Mint Julep

The mint julep is undeniably embedded in the culture of the American South

By Lido Vizzutti
Photo by Lido Vizzutti

This year, on Saturday, May 7, people with gather in the spring warmth of Kentucky at Churchill Downs for the 148th Kentucky Derby. The sartorial atmosphere will be over the top, with gentleman in dapper suits and ladies adorned with flamboyant hats. In the hand, many will hold a mint julep, frosting the glass with snow-powder ice and adding to the feeling of combined experience and celebration.

Churchill Downs estimates it serves 120,000 mint juleps over the two-day period of Kentucky Oaks and Kentucky Derby weekend. According to the Derby website, “That’s a feat that requires more than 10,000 bottles of Old Forester Mint Julep Ready-to-Serve Cocktail, 1,000 pounds of freshly harvested mint and 60,000 pounds of ice.”

The official drink of the Kentucky Derby as of 1938 – and served at the race since the track was built in 1875 – the mint julep is undeniably embedded in the culture of the American South. What’s not to love about a slightly sweet, slightly minty, boozy, ice-cold, porch-sitting beverage, cooling our bodies and numbing our minds in the blaze of a hot southern day?

The origin of the mint julep, however, does not come from the newly formed Americas, but most likely from ancient Persia as an elixir of rosewater. The word for rosewater is gulab (gol for rose and āb for water) and was thought to have medicinal benefits. Over time, variants of the word were used to describe many medicinal syrups infused with flowers and herbs.

As the drink migrated through the Arabic world and to Europe, it is thought that mint, indigenous to the area, became the chosen herb. Sugar syrup, honey, sorghum syrup, or any sweetener could be used depending on availability. 

Most people think bourbon when they think of a mint julep. Like many cocktails, the spirits used at birth can shift over time depending on location, availability and even politics. The first juleps were made with cognac and peach brandy. In the 1862 “The Bartenders Guide,” Jerry Thomas’ mint julep recipe – among the assorted julep recipes, including a gin julep and a whiskey julep – calls for cognac and a dash of Jamaican rum.

Whatever the lineage, it’s around the late 1800s that bourbon becomes the mainstay in the modern mint julep. However, interpretation and experimentation are abundant.

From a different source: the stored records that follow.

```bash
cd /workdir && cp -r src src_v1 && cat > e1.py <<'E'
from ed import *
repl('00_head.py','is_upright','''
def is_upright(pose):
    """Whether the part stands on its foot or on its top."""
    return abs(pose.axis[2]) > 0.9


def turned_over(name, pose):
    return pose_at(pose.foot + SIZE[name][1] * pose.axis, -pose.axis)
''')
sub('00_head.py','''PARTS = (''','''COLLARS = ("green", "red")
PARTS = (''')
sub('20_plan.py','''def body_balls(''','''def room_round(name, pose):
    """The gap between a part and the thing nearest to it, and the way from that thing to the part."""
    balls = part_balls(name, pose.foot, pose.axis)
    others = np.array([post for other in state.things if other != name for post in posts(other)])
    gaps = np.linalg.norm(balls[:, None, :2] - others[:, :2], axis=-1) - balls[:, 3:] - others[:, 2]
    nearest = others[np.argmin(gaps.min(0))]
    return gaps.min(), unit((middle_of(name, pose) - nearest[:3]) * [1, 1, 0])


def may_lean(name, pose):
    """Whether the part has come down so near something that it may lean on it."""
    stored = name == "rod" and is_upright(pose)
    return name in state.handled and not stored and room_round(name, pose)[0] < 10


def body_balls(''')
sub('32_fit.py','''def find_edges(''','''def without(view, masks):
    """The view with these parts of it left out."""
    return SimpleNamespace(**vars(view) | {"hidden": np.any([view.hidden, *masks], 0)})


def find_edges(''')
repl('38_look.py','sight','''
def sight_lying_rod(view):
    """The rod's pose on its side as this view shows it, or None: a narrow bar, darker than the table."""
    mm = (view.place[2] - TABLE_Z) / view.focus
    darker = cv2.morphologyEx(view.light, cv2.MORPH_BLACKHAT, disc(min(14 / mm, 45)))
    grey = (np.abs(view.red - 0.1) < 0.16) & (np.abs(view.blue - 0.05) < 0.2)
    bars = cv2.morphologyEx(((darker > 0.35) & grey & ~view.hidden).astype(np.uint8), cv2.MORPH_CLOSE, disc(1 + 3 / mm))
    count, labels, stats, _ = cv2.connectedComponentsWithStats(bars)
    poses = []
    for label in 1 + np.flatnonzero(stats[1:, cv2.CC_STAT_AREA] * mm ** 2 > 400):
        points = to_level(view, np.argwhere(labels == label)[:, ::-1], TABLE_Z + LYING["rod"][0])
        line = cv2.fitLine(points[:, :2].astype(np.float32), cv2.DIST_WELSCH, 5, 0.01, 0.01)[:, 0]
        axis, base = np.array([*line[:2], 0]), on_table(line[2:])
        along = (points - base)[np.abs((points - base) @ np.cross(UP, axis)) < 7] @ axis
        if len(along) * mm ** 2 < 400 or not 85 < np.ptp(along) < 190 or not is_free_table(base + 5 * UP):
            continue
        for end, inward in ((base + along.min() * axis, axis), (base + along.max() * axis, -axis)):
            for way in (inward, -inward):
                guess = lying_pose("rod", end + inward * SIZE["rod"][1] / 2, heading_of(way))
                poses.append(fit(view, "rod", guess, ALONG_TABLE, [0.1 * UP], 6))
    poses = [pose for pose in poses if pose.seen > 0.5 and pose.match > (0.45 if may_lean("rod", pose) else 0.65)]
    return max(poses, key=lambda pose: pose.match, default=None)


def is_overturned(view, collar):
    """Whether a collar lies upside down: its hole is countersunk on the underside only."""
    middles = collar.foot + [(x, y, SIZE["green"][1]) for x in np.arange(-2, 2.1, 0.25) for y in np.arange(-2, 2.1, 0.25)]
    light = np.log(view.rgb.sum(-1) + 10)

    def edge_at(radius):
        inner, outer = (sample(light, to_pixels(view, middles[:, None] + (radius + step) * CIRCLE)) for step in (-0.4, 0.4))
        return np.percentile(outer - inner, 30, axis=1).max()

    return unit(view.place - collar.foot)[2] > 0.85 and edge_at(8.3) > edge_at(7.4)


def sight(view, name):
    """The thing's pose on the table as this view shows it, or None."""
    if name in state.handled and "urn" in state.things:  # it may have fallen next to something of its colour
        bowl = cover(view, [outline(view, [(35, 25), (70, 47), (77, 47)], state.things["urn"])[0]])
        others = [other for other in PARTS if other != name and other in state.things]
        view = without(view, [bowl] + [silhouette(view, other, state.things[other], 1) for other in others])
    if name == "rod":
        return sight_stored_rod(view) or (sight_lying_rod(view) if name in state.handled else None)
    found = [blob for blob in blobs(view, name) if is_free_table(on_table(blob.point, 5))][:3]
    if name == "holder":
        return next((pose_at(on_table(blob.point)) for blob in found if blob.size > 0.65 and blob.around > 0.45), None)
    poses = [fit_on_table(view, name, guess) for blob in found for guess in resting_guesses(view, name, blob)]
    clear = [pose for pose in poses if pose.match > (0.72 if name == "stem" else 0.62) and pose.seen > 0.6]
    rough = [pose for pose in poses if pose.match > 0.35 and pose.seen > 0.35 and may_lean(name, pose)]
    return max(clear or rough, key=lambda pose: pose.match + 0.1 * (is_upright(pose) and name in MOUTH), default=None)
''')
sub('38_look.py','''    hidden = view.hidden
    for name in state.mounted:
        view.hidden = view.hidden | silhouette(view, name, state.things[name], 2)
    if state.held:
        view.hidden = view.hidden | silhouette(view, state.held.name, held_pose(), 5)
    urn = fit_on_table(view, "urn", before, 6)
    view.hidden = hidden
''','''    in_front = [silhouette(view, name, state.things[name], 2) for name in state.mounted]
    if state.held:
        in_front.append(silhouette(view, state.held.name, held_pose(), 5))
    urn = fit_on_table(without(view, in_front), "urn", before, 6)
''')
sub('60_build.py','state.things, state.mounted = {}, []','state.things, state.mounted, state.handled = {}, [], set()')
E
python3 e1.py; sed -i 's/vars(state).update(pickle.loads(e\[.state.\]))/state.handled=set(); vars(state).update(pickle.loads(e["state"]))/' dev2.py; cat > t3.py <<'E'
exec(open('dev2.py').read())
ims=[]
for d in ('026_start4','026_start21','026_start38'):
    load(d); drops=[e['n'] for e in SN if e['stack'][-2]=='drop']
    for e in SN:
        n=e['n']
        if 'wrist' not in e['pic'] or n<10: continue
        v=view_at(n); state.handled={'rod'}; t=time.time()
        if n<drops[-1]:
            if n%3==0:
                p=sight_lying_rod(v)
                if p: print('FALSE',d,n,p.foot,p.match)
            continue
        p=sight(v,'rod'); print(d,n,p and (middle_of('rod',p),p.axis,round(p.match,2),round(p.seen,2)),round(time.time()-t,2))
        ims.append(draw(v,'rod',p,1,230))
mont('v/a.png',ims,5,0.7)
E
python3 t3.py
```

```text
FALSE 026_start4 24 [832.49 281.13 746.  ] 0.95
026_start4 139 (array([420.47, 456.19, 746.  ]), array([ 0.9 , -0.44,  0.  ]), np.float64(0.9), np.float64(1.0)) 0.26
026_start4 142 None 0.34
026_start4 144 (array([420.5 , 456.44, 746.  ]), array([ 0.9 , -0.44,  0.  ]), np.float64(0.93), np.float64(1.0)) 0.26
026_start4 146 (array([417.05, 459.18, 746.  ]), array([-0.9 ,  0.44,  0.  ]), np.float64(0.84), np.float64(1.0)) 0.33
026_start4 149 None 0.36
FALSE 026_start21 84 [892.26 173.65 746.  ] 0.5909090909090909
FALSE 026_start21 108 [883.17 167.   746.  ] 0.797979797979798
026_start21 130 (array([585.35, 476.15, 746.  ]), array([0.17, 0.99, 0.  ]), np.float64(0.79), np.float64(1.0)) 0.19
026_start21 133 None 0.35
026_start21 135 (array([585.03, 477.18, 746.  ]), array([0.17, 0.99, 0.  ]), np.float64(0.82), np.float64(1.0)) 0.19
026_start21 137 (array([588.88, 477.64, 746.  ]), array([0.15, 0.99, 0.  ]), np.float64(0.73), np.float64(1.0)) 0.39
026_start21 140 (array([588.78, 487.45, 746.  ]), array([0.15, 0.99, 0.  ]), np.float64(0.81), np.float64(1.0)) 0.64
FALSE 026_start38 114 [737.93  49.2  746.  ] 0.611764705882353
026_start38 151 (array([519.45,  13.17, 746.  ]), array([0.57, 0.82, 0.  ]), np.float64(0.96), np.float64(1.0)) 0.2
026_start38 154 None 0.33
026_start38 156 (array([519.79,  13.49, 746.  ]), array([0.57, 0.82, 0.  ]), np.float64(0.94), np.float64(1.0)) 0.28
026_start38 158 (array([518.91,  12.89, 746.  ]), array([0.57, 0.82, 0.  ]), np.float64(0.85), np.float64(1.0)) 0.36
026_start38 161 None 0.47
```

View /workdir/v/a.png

There are many things to argue about when it comes to the perfect mint julep. Do you bruise the mint ahead of time or let the preparation in the glass extract the oils? How do you best prepare the ice? What kind of spirit is best? What kind of glass used? (A highball? A rocks glass? A dedicated julep cup?) 

In an online interview with Peter Thomas Fornatale, famed mixologist Dale DeGroff says, “The Virginians used to say, ‘any man who would leave the mint in his mint julep would put scorpions in a baby’s bed.’” So, according to DeGroff, Virginians would rather not have the mint while those in Kentucky are happy to let it linger.

It should also be noted that DeGroff – as well as the folks at Glacier Distilling Company – use a massive, wooden hammer dedicated to pulverizing their ice to the perfect, snow-like powder. Don’t we, residents of the Mountain West, appreciate a strong beverage with some fresh powder on a spring day?

Where to find it: Find the Straight Bourbon Whiskey at Whistling Andy Distillery, 8541 Montana Highway 35, Bigfork and North Fork rye and black label at Glacier Distilling Company, 10237 U.S. Highway 2, Coram. Or visit www.wistlingandy.com and www.glacierdistilling.com for more information and spirit locations.

Mint Julep

2 tender sprigs of fresh mint (or more)

1/2 ounce simple syrup

2 ounces bourbon*

In the bottom of a glass or julep cup, add mint and simple syrup and press or gently muddle. Add a dash of bourbon at the bottom. Fill with crushed ice to the top. Add rest of bourbon. Top with ice. Garnish with a bouquet of fresh mint.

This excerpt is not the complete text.